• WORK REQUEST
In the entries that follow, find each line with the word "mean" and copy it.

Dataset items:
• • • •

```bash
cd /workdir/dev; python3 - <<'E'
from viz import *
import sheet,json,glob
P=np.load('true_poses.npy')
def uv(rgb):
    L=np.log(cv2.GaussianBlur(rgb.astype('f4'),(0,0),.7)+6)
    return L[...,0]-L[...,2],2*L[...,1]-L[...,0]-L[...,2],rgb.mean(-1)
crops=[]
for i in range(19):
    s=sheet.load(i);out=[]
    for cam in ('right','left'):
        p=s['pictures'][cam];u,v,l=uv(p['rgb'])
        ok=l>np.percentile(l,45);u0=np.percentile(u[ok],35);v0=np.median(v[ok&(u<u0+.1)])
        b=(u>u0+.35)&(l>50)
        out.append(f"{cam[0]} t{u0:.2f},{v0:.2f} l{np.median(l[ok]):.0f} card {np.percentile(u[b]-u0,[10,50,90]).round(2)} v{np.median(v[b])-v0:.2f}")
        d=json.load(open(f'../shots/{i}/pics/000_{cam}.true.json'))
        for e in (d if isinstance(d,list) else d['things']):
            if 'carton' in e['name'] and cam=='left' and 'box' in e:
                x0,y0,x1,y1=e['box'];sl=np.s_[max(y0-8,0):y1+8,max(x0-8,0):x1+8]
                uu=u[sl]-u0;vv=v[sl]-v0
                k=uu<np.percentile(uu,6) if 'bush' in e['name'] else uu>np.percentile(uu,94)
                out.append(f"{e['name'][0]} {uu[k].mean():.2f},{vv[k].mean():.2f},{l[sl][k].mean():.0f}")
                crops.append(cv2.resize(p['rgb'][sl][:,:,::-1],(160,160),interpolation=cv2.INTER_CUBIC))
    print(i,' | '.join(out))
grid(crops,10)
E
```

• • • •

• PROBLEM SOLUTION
    return L[...,0]-L[...,2],2*L[...,1]-L[...,0]-L[...,2],rgb.mean(-1)
                out.append(f"{e['name'][0]} {uu[k].mean():.2f},{vv[k].mean():.2f},{l[sl][k].mean():.0f}")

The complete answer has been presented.